Sunday, May 2, 2010

Alive and Kicking

Non point was an excellent way to top off the Spring Semester. I'll admit I'm pretty jealous that the graduating seniors got a speech from the lead singer. It was pretty fantastic.

Last night I got a full idea of the kind of power I have within a group of people. People always told me that my personality is rather striking. (this is me paraphrasing of course) I can light up a room without trying or bring down the mood if I'm not careful and paying attention. I went to this concert alone and met a group of people that were very chill... and more than likely very spiritually lost. It didn't matter I just hung out with them and smiled and was positive. I kept being nice and friendly to the surrounding people around me and it turned out to be a good time. I got two numbers from two guys. Apparently I leave an impression on people. The most amazing thing I felt while in this concert setting was this overwhelming respect I received from the guys that were taking notice in me. They at the most ONLY dreamed of placing their arm around me or getting fresh with me in any regard. I felt like my attitude and confidence set the tone for how they were going to treat me even the way I dressed which was normal and not sexualized. It was a rather beautiful display for me. If God was trying to show me the new me in such a setting He made me blush with a good modesty.

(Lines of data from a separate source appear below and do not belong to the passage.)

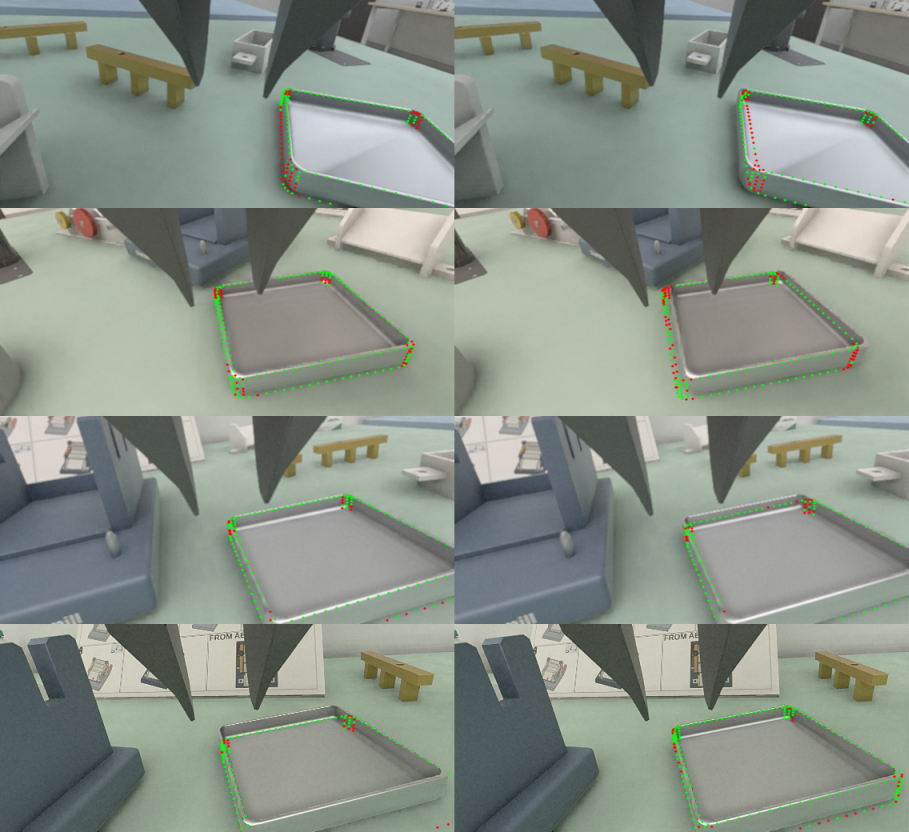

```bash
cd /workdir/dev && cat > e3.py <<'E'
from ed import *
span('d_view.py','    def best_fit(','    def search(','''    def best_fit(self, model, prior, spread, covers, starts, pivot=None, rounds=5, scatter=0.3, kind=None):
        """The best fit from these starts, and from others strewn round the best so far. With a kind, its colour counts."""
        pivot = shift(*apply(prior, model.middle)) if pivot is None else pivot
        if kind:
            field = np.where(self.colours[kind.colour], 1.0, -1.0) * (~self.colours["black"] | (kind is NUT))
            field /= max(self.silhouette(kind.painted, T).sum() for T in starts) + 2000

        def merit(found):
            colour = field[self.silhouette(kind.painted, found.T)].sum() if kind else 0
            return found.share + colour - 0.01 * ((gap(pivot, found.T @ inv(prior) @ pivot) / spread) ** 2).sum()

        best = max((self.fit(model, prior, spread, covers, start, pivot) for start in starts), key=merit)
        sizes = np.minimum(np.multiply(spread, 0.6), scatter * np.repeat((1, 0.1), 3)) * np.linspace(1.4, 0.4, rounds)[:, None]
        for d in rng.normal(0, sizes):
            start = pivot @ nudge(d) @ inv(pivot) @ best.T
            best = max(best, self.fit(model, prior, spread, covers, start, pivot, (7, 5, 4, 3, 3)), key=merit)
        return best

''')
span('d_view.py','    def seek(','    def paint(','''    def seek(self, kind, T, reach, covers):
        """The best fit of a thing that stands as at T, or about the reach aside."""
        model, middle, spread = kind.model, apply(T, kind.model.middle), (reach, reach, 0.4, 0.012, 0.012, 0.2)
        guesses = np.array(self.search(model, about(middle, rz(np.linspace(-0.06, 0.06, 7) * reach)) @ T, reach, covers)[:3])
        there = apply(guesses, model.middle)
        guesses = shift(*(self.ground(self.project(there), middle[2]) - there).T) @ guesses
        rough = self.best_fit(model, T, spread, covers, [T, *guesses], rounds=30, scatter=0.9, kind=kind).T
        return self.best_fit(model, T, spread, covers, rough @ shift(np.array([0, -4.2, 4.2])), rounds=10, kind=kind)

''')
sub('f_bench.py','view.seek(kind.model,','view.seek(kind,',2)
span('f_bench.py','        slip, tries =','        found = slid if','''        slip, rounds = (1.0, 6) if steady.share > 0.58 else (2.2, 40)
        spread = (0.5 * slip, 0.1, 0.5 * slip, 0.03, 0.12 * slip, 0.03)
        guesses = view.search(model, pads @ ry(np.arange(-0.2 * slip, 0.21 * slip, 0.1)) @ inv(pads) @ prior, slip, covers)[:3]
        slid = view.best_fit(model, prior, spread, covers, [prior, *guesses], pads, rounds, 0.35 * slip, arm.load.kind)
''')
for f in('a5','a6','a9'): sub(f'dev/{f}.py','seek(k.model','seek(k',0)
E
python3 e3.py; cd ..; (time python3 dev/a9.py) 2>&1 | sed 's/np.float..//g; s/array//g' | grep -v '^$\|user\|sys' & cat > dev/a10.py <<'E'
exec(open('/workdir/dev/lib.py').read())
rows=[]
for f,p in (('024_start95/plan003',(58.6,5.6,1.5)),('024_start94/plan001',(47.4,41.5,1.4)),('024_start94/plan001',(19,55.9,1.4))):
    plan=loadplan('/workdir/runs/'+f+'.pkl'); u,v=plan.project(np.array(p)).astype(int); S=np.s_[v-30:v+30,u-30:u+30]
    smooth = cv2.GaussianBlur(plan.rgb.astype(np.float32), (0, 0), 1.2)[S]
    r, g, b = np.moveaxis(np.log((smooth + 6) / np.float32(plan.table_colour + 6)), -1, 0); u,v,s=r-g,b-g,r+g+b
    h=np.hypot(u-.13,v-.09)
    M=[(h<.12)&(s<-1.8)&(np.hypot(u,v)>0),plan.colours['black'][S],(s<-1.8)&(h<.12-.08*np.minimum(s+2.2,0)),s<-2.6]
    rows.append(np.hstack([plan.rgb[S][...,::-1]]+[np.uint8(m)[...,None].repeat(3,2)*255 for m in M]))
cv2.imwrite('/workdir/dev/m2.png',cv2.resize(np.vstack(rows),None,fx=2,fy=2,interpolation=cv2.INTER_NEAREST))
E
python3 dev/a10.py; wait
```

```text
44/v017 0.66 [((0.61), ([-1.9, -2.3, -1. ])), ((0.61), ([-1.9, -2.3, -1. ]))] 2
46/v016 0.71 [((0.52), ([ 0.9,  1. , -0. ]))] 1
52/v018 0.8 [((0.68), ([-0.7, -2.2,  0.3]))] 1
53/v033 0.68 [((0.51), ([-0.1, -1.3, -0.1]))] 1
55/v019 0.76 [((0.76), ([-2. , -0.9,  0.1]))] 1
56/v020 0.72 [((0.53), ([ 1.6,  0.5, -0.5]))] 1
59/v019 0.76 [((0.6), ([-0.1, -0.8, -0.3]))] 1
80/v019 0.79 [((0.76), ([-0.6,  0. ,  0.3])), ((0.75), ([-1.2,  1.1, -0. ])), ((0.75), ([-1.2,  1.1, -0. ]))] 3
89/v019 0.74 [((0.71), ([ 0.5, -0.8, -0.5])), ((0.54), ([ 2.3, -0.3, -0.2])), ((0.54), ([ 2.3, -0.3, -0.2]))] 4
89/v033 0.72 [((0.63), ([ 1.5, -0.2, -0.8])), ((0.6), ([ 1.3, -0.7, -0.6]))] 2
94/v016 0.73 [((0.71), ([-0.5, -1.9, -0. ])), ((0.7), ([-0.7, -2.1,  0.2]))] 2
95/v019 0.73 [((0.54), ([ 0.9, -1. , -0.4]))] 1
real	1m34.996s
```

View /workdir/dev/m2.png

So I rocked out, had fun, met some very sweet people and I finally get to settle down and just focus on packing for Russia and unpacking in my new permanent home. Russia will be good for me. Living with the Peck's will be good for me. I'm learning to kinda just give everything to God. Including love interests, homework problems, frustrations with people... all of it. I'm learning all to quickly that if I don't let it go now it'll just fester and bite me back in the end. I was told that my mood is very powerful too... and I'm responsible for it since it does affect other people as drastically as it does. Maybe that's what I was putting to work by not creeping off to myself and being the strange lone dog at the show....

Let's see how I do in Russia when I leave this Wednesday...

"What's wrong with me? You wanna know what's wrong with me... I could ask you the EXACT same thing."